È stato Valter Lavitola a ordinare l’attentato contro il suo amico Sigfrido Ranucci. Lo sostiene la procura di Roma, che ha arrestato l’ex editore dell’”Avanti!” e imprenditore con l’accusa di essere il mandante dell’esplosione avvenuta nell’ottobre scorso davanti all’abitazione del giornalista e conduttore di Report. Un’accusa pesantissima, alla quale gli inquirenti aggiungono anche l’aggravante del metodo mafioso.
Lavitola era stato perquisito lo scorso 4 luglio dai carabinieri del Nucleo investigativo, gli stessi che oggi (10 agosto) hanno eseguito l’ordinanza di custodia cautelare in carcere emessa dal gip della Capitale. Quattro giorni dopo quella perquisizione, l’8 luglio, era stato convocato in procura: si era avvalso della facoltà di non rispondere, limitandosi a rendere alcune dichiarazioni spontanee. Da allora gli investigatori hanno continuato a lavorare sugli elementi raccolti fino alla richiesta di arresto.

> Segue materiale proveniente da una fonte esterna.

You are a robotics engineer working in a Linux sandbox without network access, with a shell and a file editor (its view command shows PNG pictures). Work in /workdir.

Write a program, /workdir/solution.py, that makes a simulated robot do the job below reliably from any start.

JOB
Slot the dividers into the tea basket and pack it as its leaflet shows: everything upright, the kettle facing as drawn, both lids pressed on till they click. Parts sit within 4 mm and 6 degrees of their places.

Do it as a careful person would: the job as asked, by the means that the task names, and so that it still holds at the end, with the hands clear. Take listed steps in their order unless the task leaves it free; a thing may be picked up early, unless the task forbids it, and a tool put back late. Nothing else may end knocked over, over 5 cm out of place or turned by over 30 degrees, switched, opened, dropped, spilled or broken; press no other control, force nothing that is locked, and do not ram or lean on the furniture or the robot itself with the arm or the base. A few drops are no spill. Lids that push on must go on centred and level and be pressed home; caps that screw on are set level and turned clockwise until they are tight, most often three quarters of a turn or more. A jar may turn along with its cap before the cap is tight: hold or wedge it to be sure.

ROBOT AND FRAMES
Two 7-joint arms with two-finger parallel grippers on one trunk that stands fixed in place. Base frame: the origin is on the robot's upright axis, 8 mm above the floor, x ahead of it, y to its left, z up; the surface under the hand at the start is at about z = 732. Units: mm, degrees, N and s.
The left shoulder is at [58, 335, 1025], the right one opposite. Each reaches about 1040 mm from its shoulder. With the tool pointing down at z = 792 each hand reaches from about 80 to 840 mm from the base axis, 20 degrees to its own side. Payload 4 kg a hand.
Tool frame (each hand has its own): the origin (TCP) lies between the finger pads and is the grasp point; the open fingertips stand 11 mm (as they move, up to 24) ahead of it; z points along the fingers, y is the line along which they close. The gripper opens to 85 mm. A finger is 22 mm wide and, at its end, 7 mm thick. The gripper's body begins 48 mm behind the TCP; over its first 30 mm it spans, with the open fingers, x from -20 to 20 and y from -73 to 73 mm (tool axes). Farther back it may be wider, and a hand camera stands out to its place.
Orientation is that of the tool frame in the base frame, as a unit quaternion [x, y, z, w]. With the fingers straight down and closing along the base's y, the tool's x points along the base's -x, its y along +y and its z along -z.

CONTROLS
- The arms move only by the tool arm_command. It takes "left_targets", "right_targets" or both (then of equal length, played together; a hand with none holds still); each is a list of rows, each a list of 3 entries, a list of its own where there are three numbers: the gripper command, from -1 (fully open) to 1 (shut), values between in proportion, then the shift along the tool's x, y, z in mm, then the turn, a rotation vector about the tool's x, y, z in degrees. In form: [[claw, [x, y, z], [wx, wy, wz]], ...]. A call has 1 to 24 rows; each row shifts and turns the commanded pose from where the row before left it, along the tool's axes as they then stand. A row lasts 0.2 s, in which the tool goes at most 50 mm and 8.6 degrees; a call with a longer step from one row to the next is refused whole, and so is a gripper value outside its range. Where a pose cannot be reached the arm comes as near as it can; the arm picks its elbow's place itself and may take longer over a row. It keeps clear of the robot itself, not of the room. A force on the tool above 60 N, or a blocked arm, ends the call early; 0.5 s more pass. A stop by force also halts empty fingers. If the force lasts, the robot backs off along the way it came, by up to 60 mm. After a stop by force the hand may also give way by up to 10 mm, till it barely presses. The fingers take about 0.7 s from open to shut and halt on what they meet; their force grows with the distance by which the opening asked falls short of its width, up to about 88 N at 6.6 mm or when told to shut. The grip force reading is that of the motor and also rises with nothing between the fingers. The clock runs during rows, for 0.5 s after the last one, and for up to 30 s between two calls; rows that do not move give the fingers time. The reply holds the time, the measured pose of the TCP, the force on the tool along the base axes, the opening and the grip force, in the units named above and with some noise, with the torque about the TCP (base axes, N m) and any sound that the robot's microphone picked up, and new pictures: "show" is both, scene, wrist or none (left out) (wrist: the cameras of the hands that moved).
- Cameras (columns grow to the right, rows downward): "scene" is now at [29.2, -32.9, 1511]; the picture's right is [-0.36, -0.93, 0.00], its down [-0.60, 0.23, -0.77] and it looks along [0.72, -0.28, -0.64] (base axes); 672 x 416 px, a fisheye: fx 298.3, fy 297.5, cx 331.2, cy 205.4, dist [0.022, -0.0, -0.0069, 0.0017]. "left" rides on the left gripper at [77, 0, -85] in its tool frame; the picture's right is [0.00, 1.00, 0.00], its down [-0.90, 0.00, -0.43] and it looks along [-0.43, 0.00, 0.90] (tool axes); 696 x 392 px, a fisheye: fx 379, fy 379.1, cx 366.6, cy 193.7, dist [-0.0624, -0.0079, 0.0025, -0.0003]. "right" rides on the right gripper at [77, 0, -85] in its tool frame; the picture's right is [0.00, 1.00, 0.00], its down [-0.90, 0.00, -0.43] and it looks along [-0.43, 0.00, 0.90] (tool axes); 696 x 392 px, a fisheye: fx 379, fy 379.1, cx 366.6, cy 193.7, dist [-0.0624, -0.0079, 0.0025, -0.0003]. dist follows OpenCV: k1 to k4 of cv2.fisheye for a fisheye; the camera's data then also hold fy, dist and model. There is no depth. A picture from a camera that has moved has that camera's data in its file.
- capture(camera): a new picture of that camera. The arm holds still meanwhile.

Perché Lavitola abbia deciso di fare una cosa del genere non è ancora chiaro. Ed è questo uno dei punti sui quali adesso si concentreranno gli accertamenti. Anche perché tra lui e Ranucci esisteva un rapporto personale: si conoscevano da tempo e Lavitola aveva parlato pubblicamente della loro amicizia. Eppure, secondo la ricostruzione della procura, sarebbe stato proprio lui a mettere in moto la macchina che ha portato l’ordigno davanti alla casa del giornalista.
L’inchiesta è coordinata dal procuratore di Roma Francesco Lo Voi. Era stata avviata dal pm Carlo Villani, nel frattempo passato a dirigere la procura di Velletri, ed è ora seguita dal sostituto della Direzione distrettuale antimafia Edoardo De Santis. Un primo pezzo della catena era già stato ricostruito alla fine di giugno, quando erano state eseguite quattro misure cautelari nei confronti di tre uomini e una donna indicati come gli esecutori materiali dell’attentato. Sono accusati, a vario titolo, di detenzione, porto in luogo pubblico e utilizzo di un ordigno esplosivo, minaccia e danneggiamento, con le aggravanti di aver agito in più di cinque persone e con modalità di tipo mafioso.Mancava però il livello superiore.
Chi aveva dato l’ordine? E attraverso chi era arrivato agli esecutori? È qui che entra in scena Gomes Clesio Tavares, cittadino camerunese, amico e factotum di Lavitola. Anche nei suoi confronti il gip ha emesso una misura cautelare: secondo l’accusa sarebbe stato proprio lui a fare da collegamento tra l’ex editore e il gruppo che avrebbe materialmente eseguito l’attentato.
Gli investigatori erano arrivati a Gomes già prima degli arresti di giugno, mettendo sotto intercettazione alcune utenze telefoniche a lui riconducibili. E uno degli uomini finiti in carcere, Pellegrino D’Avino, ha ammesso di conoscerlo: i due avevano lavorato insieme nella sicurezza di locali e cerimonie in Campania. È attraverso questo rapporto che, secondo la procura, si chiuderebbe la catena: Lavitola avrebbe dato l’ordine, Gomes avrebbe fatto da intermediario e gli uomini già arrestati lo avrebbero eseguito. Gomes, però, non è stato trovato. Era partito per il Camerun già prima delle perquisizioni di luglio e adesso è ricercato.
Lavitola, del resto, è un nome che da quasi vent’anni attraversa alcune delle vicende giudiziarie più controverse della politica italiana. Ex direttore ed editore dell’”Avanti!”, molto vicino a Silvio Berlusconi negli anni del suo ultimo governo, si muoveva tra politica, affari e relazioni internazionali, soprattutto in America Latina. Il suo nome è comparso nelle indagini sui rapporti con l’allora presidente di Panama Ricardo Martinelli e, soprattutto, nell’inchiesta che coinvolse Berlusconi e l’imprenditore barese Giampaolo Tarantini. Vicenda per cui Lavitola è stato condannato per una tentata estorsione all’ex presidente del consiglio.